Nicole Bentley, a Chicago-based therapist specialized in eating disorders, says that this extensive exposure to one specific body type and messaging about how to achieve it is particularly dangerous during stay-at-home orders. There’s less accountability without the structure of a school day, fewer real social connections, and higher susceptibility to depression and anxiety, which robs viewers of mental resources needed to combat these messages.
Bentley explains that because of the fun and casual manner of the app, users don’t have the critical mindset needed to realize when watching becomes harmful. The overt repetition of this singular body type is validating: “it can develop into something called a core belief. ‘I do believe that skinny is better.’ ‘I do believe that I am too big, I can’t be happy at this weight.’ Or, ‘I do believe that dieting is the only way to get the body I want to then be happy,’ ” she says.
This shame cycle is what leads to the seemingly absurd: 123.9K likes on a video promoting a diet of only eggs. But desperate viewers will try anything if you put a skinny person in front of it, despite that there is no basis in fact. Trust me, I would know.
Much of this desperation stems from TikTok’s representation problem. Any user can perpetually scroll through videos of very thin girls in little clothing, but never see someone their own size. Amongst a sea of girls dancing in bikinis and planking in sports bras (TikTok influencers included), Lizzo’s video in a swimsuit was immediately taken down. Lizzo is no timid, subsidiary star, however. She was quick to insinuate on Twitter that it was removed because of her size, telling TikTok, “we need to talk.”
Eventually, TikTok put Lizzo’s video back up after an onslaught of backlash, but the For You page’s body diversity did not increase. I, too, woke up to the infamous “This Violates Our Community Guidelines” in place of a video I posted dancing in a swimsuit, a move I’m sure made my 10 followers feel much safer on the app. TikTok hasn’t released how (or who) decides what videos to take down, but I have to wonder why Lizzo’s and my body don’t belong in the “Community,” but Charli D’Amelio’s does.
I’m in a place now where I can ignore the body-shaming algorithm and zoom out from the small world of dieting on TikTok. But there are so many users who aren’t yet in that place, and others who are heading down a more dangerous path because they can’t escape this overwhelming space of models and those trying to become them.

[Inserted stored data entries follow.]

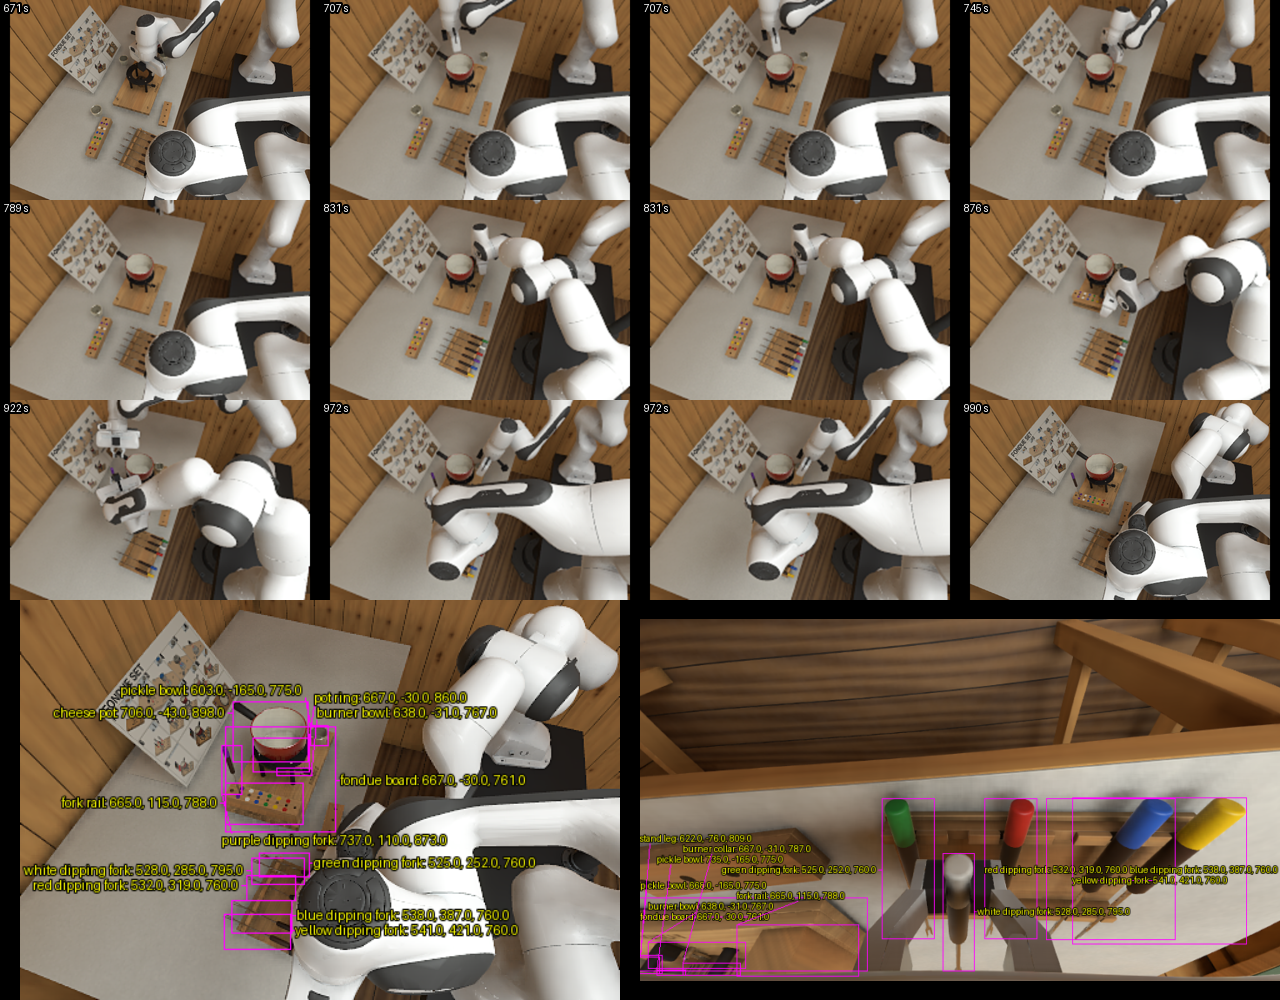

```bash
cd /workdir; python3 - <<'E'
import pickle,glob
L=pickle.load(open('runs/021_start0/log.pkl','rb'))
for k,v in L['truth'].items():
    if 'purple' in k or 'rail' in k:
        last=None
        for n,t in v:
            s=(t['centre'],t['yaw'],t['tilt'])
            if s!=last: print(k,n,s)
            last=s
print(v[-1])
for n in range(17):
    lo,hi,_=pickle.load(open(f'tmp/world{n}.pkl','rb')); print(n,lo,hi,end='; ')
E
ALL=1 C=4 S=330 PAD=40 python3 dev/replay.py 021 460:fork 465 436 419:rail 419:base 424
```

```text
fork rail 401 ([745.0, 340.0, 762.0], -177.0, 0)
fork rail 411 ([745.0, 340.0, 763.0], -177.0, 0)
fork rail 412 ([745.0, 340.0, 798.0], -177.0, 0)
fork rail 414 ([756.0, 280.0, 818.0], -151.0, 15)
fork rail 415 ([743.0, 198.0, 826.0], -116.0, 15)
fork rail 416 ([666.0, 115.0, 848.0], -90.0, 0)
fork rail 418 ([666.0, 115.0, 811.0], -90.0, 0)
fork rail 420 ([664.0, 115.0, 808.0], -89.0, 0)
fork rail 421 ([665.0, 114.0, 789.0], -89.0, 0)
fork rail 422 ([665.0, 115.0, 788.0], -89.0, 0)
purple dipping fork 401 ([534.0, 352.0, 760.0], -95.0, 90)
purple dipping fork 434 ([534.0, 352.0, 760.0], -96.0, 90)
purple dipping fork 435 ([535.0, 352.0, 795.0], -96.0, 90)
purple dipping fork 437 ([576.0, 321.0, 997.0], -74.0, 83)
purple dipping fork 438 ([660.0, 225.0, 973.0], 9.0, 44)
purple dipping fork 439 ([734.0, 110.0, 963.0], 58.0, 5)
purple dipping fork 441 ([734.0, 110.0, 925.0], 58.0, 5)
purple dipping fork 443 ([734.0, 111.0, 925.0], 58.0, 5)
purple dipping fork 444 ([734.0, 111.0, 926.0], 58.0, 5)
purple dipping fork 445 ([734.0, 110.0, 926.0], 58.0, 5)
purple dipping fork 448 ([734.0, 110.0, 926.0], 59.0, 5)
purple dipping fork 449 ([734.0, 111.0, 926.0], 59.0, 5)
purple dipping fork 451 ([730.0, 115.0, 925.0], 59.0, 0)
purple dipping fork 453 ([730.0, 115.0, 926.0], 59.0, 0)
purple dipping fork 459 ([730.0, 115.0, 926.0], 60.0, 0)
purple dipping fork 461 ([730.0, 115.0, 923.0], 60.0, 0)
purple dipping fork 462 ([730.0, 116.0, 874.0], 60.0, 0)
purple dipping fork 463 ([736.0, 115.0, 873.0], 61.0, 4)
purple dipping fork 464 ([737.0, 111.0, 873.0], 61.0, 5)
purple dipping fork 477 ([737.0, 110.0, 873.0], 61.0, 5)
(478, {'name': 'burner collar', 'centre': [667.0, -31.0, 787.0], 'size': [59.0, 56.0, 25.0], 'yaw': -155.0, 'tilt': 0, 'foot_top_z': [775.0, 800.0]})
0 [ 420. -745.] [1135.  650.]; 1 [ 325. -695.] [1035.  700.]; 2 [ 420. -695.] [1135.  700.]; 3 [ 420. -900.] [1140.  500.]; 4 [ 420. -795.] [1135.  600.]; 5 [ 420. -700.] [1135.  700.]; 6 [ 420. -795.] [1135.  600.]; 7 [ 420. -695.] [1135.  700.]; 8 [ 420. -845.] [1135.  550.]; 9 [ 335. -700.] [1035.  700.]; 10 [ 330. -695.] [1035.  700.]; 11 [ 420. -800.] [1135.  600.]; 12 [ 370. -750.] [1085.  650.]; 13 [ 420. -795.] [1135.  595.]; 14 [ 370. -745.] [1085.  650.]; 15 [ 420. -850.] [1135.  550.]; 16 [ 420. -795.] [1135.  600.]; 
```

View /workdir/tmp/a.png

TikTok is responsible for entertaining the dredging up of dieting fads and eating disorder trends that had all but disappeared from the mainstream social media sphere. While Instagram and other platforms were improving in terms of body positivity, Kim says that TikTok diet culture “feels like a really big interruption to our progress.”
If the company is serious about no longer being the epicenter of anorexia promotion and diet culture, it must fix the susceptibility of its algorithm and aggressively target pro-eating disorder content. More specifically, it must allow its visible “Community” to be diverse, balanced, and inclusive of everyone with an account, not just everyone with a 24” waist.